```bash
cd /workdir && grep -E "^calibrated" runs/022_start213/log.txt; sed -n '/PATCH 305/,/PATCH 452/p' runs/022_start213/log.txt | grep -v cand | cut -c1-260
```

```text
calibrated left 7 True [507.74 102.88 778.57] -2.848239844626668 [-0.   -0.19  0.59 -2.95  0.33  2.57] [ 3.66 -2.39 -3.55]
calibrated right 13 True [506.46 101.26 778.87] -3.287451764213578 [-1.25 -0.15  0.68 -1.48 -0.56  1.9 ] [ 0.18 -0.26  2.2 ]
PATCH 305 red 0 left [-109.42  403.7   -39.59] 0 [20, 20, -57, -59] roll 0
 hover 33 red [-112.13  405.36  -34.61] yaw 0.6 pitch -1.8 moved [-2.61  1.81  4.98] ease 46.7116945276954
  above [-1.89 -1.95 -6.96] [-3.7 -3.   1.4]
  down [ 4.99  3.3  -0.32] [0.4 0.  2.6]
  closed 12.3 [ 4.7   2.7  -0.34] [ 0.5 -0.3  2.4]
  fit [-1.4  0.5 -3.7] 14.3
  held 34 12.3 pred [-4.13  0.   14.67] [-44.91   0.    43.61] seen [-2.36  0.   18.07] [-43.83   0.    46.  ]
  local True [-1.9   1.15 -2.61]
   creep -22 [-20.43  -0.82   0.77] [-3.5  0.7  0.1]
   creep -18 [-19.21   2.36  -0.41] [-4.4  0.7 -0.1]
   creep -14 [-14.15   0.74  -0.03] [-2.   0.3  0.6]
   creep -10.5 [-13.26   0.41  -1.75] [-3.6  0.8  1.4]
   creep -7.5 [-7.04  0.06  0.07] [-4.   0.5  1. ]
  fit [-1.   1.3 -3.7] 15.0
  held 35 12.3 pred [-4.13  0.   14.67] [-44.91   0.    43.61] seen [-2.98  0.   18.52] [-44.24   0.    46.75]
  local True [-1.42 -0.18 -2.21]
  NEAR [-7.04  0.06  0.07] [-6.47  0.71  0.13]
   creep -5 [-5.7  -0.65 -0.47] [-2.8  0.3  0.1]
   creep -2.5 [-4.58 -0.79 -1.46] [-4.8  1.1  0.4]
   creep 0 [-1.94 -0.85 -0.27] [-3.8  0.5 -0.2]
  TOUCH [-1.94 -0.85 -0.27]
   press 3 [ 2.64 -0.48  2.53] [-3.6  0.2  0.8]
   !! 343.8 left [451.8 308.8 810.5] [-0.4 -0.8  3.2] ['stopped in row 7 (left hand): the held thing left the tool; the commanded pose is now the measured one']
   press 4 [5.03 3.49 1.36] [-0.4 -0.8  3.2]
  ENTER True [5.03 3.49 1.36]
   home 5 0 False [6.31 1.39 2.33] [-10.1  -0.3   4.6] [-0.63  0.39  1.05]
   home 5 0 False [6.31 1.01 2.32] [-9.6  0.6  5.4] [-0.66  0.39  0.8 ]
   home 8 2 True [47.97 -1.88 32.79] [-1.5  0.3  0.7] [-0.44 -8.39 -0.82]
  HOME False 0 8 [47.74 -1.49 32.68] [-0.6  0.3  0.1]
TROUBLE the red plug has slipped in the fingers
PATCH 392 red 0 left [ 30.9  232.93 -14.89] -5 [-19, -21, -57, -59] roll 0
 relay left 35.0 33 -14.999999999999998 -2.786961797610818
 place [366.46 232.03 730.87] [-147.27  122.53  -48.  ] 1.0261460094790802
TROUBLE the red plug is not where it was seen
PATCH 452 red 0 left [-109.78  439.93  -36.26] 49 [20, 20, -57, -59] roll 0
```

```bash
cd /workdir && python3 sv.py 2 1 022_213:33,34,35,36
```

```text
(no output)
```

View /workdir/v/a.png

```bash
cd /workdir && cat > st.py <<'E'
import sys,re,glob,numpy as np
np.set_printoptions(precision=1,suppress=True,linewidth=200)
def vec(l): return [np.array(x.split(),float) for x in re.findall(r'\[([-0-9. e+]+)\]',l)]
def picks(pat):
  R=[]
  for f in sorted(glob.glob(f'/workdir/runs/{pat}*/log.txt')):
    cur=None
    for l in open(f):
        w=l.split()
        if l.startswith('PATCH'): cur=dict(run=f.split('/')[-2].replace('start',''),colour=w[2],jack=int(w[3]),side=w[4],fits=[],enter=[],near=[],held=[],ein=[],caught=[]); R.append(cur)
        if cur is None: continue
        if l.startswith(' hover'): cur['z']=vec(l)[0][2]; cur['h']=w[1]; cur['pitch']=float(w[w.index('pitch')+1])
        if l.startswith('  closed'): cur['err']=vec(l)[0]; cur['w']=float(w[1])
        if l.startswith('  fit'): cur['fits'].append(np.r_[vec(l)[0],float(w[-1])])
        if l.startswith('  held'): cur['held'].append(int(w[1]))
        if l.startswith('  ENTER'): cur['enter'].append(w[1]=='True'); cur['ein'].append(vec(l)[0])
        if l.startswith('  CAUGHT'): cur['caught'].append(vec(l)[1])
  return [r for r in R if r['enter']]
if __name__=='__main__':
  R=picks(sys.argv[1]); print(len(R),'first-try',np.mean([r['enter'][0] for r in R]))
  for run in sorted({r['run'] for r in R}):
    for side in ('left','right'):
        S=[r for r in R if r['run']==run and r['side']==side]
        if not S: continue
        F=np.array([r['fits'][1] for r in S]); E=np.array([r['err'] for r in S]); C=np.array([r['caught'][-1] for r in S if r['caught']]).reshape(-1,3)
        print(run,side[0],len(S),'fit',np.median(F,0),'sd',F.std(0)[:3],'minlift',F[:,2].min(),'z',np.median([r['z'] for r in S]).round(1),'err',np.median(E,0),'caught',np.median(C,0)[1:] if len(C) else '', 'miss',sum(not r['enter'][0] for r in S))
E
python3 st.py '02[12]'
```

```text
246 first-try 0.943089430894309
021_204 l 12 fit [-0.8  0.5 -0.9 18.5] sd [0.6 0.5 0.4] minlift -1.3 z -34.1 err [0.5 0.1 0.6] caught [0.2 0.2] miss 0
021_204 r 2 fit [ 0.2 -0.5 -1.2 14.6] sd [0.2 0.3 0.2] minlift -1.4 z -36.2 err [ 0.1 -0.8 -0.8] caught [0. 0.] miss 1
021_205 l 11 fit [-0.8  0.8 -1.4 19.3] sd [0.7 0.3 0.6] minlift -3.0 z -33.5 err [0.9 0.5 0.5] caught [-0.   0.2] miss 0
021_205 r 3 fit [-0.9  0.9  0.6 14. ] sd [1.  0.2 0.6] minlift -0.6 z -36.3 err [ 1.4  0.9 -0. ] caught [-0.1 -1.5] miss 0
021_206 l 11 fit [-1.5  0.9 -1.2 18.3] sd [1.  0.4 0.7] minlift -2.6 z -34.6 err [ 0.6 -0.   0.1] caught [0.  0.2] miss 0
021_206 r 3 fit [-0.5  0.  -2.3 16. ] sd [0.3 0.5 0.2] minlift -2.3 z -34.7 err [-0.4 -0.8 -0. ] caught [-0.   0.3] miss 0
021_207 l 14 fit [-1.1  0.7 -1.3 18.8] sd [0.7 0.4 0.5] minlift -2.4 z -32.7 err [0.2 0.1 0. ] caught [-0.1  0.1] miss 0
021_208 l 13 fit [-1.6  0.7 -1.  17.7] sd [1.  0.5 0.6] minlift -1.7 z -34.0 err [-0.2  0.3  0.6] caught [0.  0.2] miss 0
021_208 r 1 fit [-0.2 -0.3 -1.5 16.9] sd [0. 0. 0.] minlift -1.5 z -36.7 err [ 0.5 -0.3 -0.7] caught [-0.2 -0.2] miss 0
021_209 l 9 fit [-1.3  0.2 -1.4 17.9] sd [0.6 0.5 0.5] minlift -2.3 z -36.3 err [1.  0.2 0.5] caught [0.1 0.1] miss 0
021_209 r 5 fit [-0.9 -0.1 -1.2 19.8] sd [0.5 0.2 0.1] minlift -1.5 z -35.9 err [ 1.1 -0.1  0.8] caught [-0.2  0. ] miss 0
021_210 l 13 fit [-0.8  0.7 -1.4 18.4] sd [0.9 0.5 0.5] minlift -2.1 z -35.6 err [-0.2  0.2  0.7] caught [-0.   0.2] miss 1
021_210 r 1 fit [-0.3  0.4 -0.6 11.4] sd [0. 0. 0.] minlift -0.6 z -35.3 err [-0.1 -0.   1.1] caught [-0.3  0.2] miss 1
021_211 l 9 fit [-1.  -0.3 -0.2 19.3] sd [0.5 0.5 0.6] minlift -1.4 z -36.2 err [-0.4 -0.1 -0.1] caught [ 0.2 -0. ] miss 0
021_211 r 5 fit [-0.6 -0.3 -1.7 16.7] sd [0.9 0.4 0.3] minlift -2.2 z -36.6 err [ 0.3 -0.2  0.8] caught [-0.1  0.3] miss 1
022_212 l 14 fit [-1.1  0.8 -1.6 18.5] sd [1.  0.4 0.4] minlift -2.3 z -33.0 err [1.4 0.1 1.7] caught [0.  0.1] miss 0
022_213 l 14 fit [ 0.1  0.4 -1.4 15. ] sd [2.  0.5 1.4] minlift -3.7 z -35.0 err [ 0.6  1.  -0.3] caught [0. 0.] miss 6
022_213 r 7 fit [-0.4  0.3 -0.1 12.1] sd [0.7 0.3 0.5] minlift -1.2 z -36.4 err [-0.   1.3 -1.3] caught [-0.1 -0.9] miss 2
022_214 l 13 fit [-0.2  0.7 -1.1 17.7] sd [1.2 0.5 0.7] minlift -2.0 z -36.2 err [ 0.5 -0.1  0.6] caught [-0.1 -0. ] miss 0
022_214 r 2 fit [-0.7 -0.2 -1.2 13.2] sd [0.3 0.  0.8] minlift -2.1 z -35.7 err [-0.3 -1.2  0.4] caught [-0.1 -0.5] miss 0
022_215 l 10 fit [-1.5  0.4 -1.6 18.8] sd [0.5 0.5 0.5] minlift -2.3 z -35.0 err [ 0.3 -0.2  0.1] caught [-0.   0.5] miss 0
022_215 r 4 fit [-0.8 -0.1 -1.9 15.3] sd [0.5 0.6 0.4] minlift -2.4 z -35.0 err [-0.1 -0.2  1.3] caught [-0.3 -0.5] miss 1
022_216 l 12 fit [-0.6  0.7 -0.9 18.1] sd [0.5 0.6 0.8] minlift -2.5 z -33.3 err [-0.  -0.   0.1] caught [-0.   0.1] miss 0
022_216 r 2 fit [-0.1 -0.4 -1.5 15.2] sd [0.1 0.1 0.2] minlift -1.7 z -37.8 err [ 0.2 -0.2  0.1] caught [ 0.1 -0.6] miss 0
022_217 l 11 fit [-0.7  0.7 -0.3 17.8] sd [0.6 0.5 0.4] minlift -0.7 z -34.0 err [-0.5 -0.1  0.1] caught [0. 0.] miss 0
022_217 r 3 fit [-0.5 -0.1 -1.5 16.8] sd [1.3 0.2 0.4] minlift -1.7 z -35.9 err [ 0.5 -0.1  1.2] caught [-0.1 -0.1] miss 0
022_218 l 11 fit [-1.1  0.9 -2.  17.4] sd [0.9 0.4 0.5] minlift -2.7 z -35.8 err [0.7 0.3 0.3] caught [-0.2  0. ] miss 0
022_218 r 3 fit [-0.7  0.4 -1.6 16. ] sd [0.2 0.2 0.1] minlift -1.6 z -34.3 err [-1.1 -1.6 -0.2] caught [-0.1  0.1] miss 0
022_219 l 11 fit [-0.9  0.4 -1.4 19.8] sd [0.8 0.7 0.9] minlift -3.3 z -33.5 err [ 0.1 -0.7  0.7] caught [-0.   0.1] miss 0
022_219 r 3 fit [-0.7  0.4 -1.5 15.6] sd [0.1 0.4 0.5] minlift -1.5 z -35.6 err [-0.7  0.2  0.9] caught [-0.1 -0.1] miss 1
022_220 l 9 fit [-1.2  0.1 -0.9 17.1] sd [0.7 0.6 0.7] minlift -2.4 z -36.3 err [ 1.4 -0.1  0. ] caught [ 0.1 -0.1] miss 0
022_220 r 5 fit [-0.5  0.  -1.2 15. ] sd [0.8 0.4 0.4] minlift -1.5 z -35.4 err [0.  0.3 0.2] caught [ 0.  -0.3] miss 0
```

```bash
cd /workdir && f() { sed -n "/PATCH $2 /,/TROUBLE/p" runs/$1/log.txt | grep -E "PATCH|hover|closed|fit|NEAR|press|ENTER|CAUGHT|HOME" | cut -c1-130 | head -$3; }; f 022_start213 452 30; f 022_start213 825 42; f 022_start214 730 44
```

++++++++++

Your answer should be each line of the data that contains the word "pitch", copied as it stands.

 hover 33 red [-112.13  405.36  -34.61] yaw 0.6 pitch -1.8 moved [-2.61  1.81  4.98] ease 46.7116945276954
        if l.startswith(' hover'): cur['z']=vec(l)[0][2]; cur['h']=w[1]; cur['pitch']=float(w[w.index('pitch')+1])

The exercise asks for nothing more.